Ela fitou-lhe pelo espelho.
— Ele surgirá — levantou-se e afrouxou a faixa do roupão. 
Agarrou o cabide com a vestimenta para apresentação.
Escuro. A excitação do público, o anúncio. Chamas artificiais perpassaram pelo vasto palco e do alto desceu a plataforma de Raira. As luzes focalizam-na. Vestia-se com mine-blusa branca e saia agarrada de mesma coloração. Trajava botas e luvas claras que se harmonizavam com seu cabelo comprido, alvo. Os olhos acinzentados, envoltos por maquiagem sobressaíam do rosto pálido ao passo que os lábios finos, contornados por batom branco expressavam sorriso. Tinha o corpo bonito à mostra devido ao traje de pouco tecido. Contava dezesseis anos naquela oportunidade. 

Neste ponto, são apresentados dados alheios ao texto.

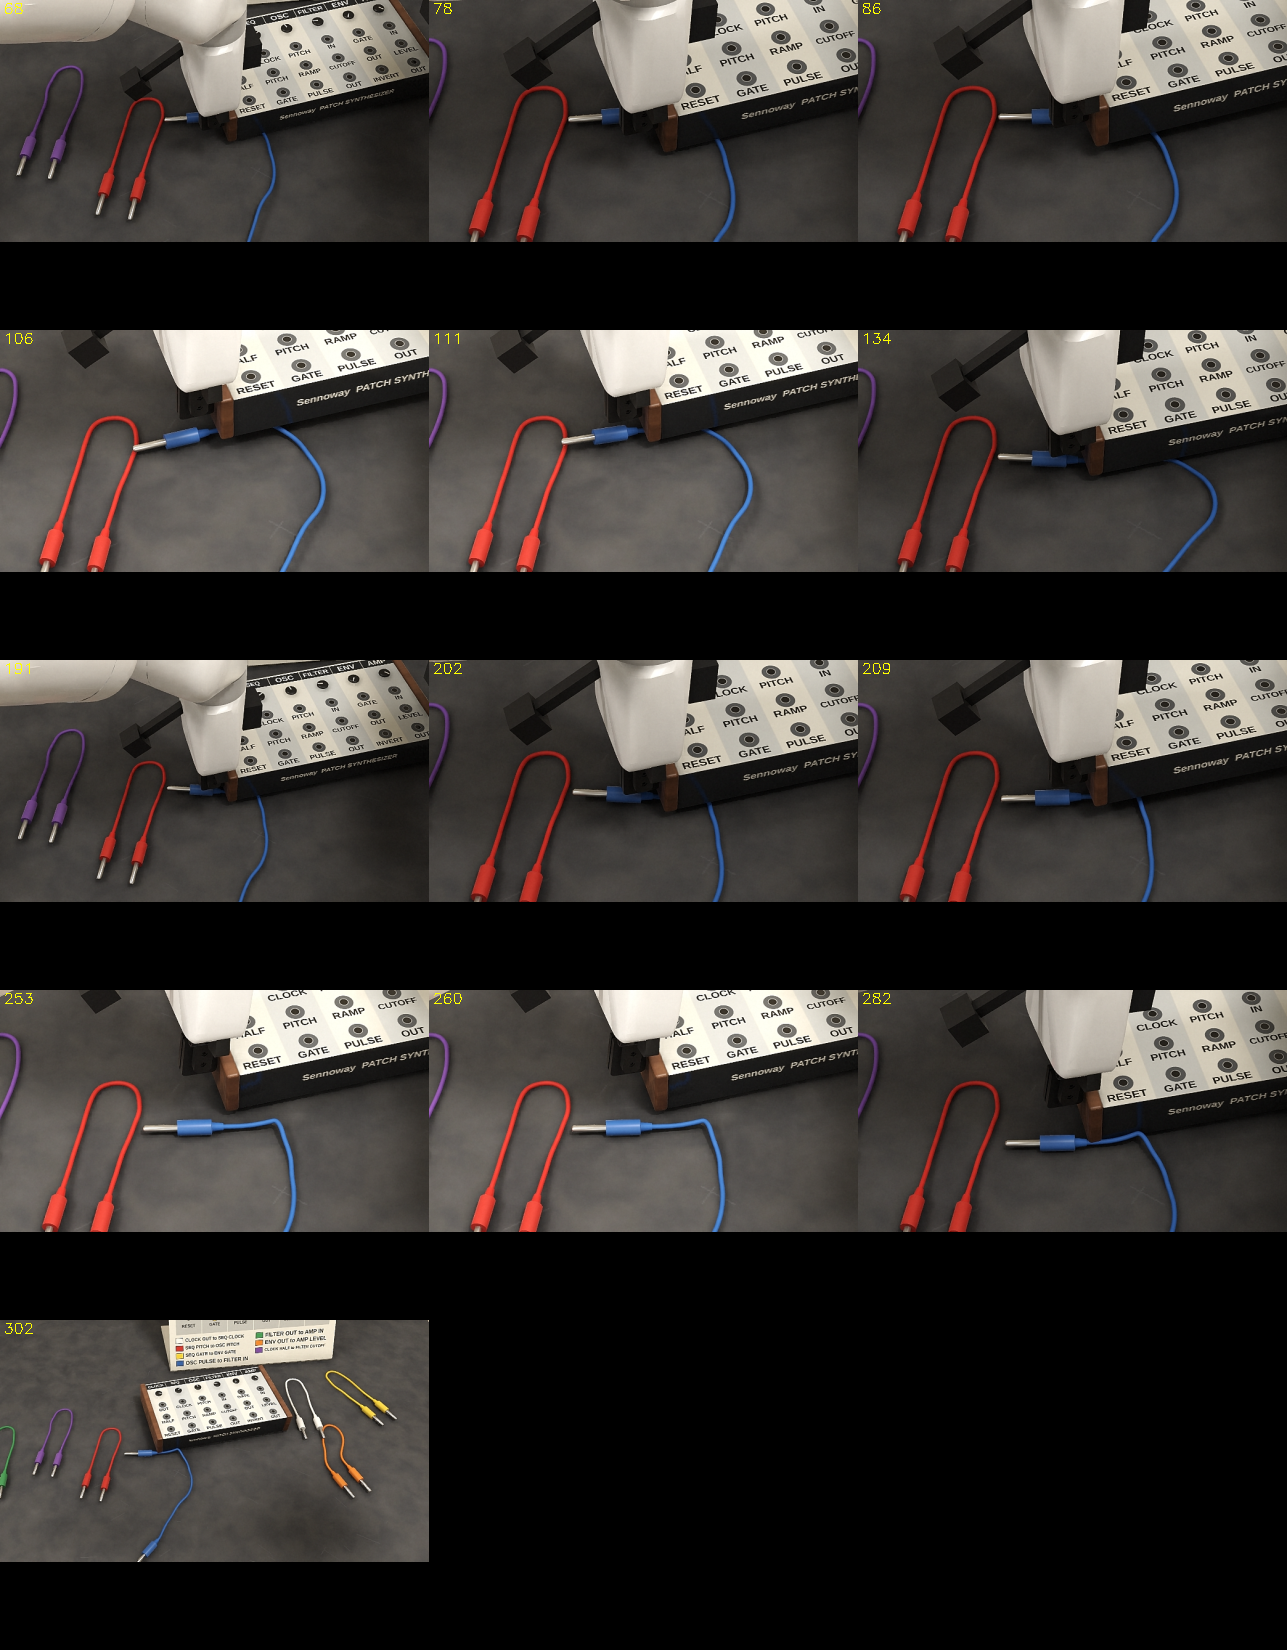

Atrás, a banda apareceu quando as luzes do palco se acenderam por completo e o efeito incandescente cessou. Os primeiros acordes da música começaram a ser tocados para o delírio completo dos espectadores. Sem pausa foram apresentadas três canções do álbum atual da cantora. 
No final da última música daquela seleção as luzes se apagaram. Ouvia-se ainda o som dos derradeiros acordes. Quando o palco se acendeu novamente, os holofotes focaram a cantora.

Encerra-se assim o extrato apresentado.